Her various onscreen tragedies stand in marked contrast to her own cheerful disposition and uncomplicated lifestyle. She and her husband’s love of simpler things – hiking, baking and camping, are a few of Ms. Duff’s favourite pastimes – has inspired such shocking celebrity headlines as; “The modest heart-throb: Atonement star James McAvoy’s tiny flat and £1,000 Nissan Micra”.
We can only put her good sense down to a fine lineage: If her Donegal-born mum and Meath-born dad weren’t enough to qualify her for the national squad, she has also worked extensively on this side of the channel as the star of The Magdalene Sisters and Garage.
“I have absolutely loads of Irish relatives,” she says. “So I’m a very lucky girl.
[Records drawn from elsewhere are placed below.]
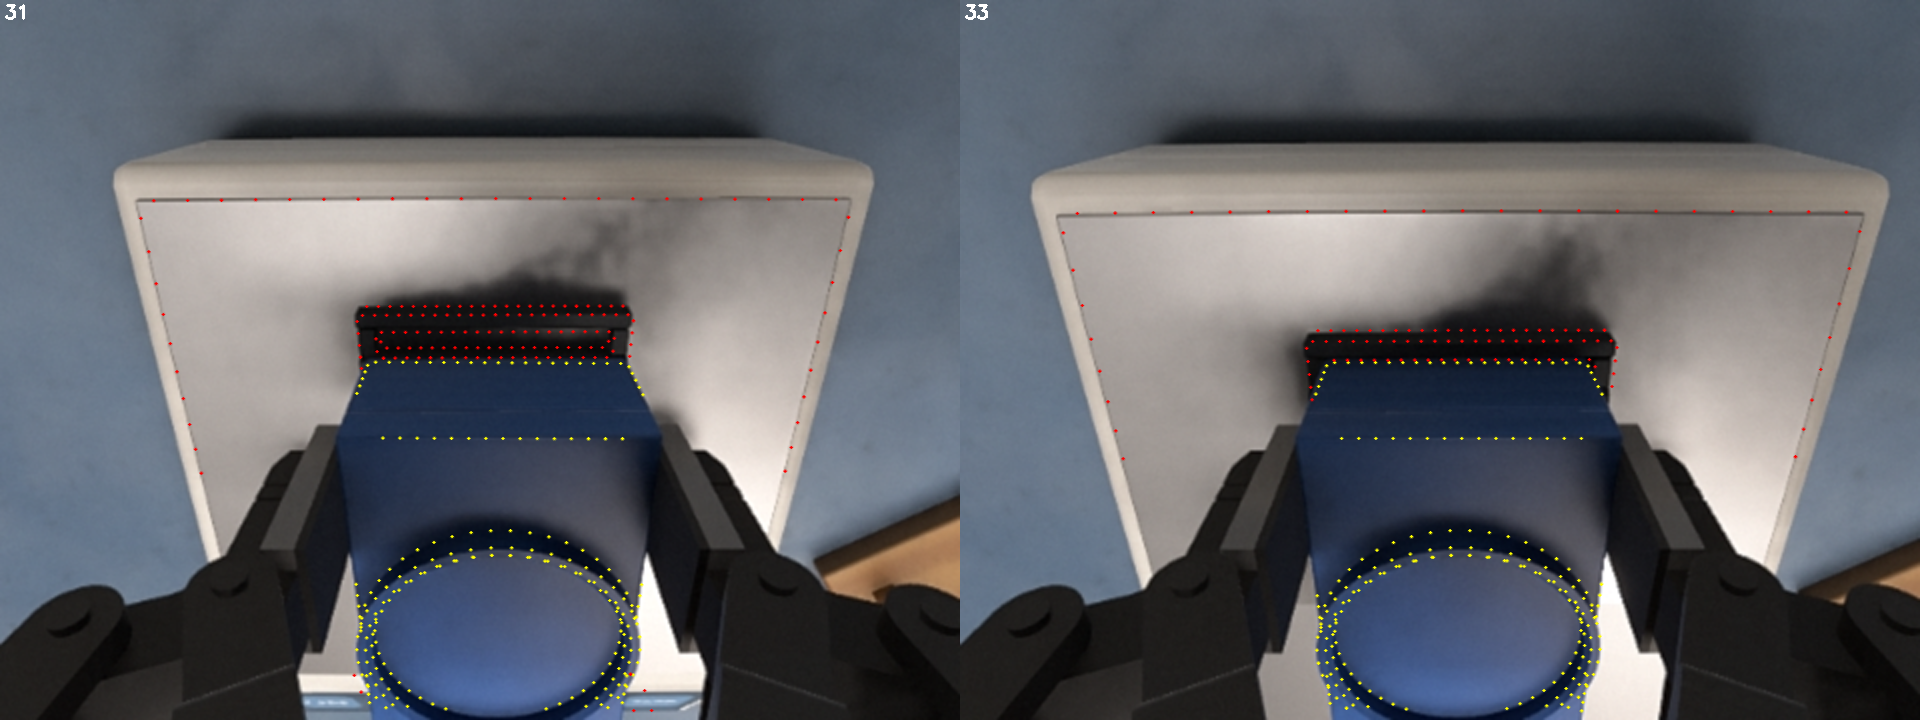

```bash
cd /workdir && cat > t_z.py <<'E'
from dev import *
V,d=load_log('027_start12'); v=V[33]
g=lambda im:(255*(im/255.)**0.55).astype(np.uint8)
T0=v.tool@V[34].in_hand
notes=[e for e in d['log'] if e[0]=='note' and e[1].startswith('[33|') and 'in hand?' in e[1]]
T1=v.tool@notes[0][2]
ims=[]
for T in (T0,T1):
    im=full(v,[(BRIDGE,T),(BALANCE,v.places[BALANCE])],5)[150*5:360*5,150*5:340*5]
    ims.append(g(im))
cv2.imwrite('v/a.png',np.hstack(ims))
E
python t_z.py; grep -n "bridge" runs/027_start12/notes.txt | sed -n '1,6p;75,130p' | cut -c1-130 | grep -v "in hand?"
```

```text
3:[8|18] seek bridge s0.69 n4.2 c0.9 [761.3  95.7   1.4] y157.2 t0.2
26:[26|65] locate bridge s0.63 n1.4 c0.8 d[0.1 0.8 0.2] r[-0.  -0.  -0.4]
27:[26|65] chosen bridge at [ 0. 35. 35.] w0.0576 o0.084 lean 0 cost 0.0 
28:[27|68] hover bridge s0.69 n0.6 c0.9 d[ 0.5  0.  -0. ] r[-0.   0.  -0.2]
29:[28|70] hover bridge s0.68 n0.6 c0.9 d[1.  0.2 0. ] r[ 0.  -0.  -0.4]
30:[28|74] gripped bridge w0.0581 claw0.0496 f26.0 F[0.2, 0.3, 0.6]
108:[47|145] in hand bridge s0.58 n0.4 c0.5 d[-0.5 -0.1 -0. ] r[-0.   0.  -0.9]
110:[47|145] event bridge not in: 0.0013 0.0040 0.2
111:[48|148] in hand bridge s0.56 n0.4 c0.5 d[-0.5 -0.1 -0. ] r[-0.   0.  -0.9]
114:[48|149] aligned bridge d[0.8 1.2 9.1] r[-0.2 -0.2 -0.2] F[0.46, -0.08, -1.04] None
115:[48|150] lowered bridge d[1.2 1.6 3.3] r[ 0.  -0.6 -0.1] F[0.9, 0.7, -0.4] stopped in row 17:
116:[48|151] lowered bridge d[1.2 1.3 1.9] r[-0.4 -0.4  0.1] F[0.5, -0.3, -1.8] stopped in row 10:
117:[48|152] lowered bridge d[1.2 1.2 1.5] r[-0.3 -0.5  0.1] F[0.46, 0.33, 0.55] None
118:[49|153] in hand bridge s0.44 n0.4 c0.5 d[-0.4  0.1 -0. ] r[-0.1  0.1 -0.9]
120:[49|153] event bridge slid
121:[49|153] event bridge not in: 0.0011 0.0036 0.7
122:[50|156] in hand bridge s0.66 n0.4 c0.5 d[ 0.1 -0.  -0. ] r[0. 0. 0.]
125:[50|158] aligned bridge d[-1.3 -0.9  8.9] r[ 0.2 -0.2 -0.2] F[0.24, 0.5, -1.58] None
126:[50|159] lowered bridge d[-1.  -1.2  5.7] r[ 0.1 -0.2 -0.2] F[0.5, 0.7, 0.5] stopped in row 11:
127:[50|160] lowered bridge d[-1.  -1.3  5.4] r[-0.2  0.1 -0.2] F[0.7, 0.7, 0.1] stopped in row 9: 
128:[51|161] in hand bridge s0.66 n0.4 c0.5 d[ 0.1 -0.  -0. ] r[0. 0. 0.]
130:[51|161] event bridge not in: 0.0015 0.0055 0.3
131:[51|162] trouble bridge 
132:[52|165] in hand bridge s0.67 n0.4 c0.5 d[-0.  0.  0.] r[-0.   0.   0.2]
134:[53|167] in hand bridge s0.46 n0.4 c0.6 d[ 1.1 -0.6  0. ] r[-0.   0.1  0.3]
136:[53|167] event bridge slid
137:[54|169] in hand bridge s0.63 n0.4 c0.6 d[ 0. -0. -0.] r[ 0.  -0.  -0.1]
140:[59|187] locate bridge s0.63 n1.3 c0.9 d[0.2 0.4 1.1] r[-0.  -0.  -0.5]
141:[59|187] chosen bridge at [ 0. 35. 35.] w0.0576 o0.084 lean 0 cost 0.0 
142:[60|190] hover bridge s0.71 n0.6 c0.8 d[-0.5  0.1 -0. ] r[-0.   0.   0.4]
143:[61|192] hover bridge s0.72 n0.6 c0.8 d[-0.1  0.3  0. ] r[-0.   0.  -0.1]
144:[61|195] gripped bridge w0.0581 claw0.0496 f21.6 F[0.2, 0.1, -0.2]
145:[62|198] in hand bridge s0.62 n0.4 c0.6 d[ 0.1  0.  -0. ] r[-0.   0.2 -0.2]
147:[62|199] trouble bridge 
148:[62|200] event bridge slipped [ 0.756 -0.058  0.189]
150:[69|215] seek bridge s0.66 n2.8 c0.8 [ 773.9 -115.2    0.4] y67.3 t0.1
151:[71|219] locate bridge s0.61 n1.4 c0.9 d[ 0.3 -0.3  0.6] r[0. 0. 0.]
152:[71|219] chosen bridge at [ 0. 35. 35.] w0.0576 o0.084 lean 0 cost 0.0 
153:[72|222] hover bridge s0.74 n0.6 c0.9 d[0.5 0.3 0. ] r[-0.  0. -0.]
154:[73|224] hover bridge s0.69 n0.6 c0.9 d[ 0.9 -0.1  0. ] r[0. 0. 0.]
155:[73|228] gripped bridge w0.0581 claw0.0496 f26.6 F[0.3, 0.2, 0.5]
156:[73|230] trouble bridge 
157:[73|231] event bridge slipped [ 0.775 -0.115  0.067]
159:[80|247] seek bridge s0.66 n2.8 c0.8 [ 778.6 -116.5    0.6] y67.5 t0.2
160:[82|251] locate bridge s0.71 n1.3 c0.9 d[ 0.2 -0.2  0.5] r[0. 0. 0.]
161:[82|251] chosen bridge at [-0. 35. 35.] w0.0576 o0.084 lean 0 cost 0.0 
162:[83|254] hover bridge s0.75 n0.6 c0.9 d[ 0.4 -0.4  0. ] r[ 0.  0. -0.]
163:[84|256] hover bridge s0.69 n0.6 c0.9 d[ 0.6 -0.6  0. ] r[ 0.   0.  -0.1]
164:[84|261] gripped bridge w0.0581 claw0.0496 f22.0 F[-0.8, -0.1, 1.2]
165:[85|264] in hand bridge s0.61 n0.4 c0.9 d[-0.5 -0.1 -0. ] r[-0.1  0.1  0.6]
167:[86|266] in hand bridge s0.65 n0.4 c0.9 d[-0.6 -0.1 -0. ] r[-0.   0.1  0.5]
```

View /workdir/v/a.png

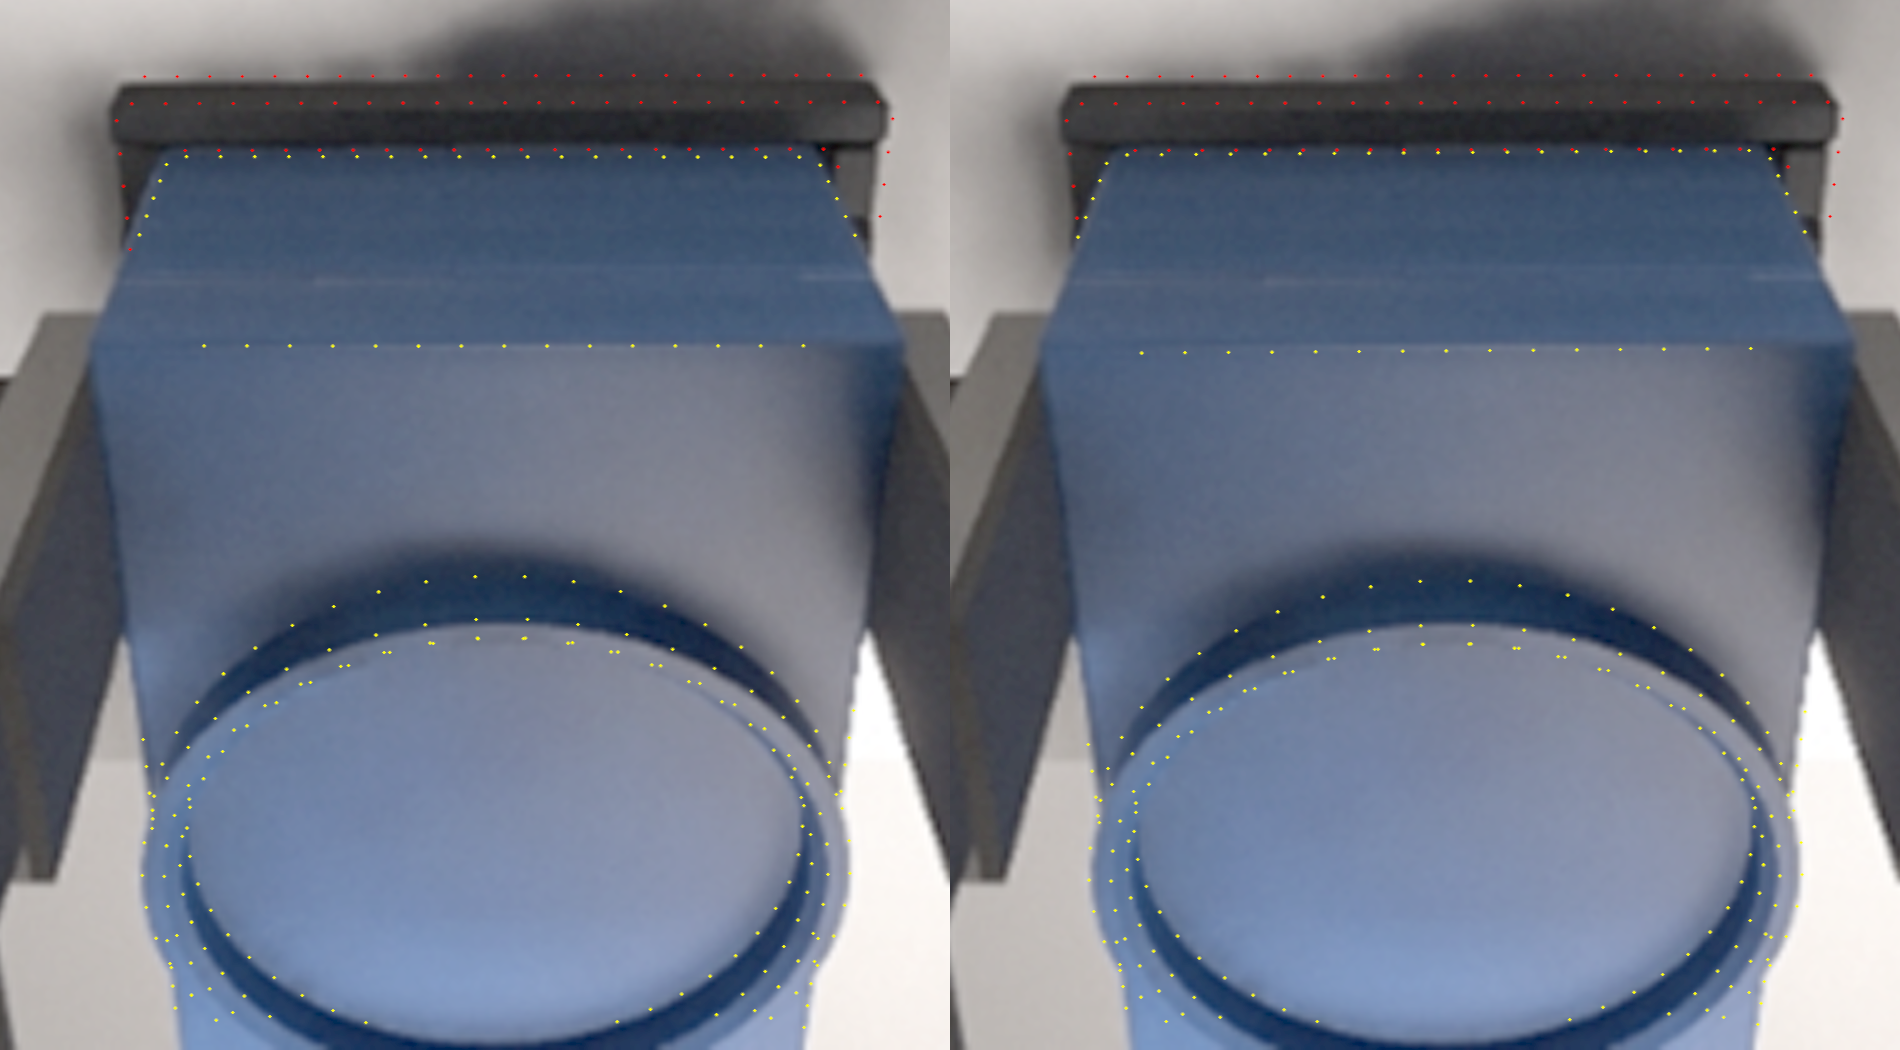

And I’m even luckier to have worked with Pat Shortt. I’m a huge fan. I mean, who isn’t? I knew he was going to be brilliant in Garage even before we started shooting. He’s one of those comedians who carries an incredible amount of pathos.”
In addition to our nod for Honorary Irish Actress of the Decade, Ms. Duff received further endorsement when a certain rock widow sat down to watch Nowhere Boy recently.
“I wasn’t there or anything,” she says excitedly. “But I did hear back that Yoko Ono loved the film. For me that’s better than any award. That the people who were around John Lennon could see him in the movie.”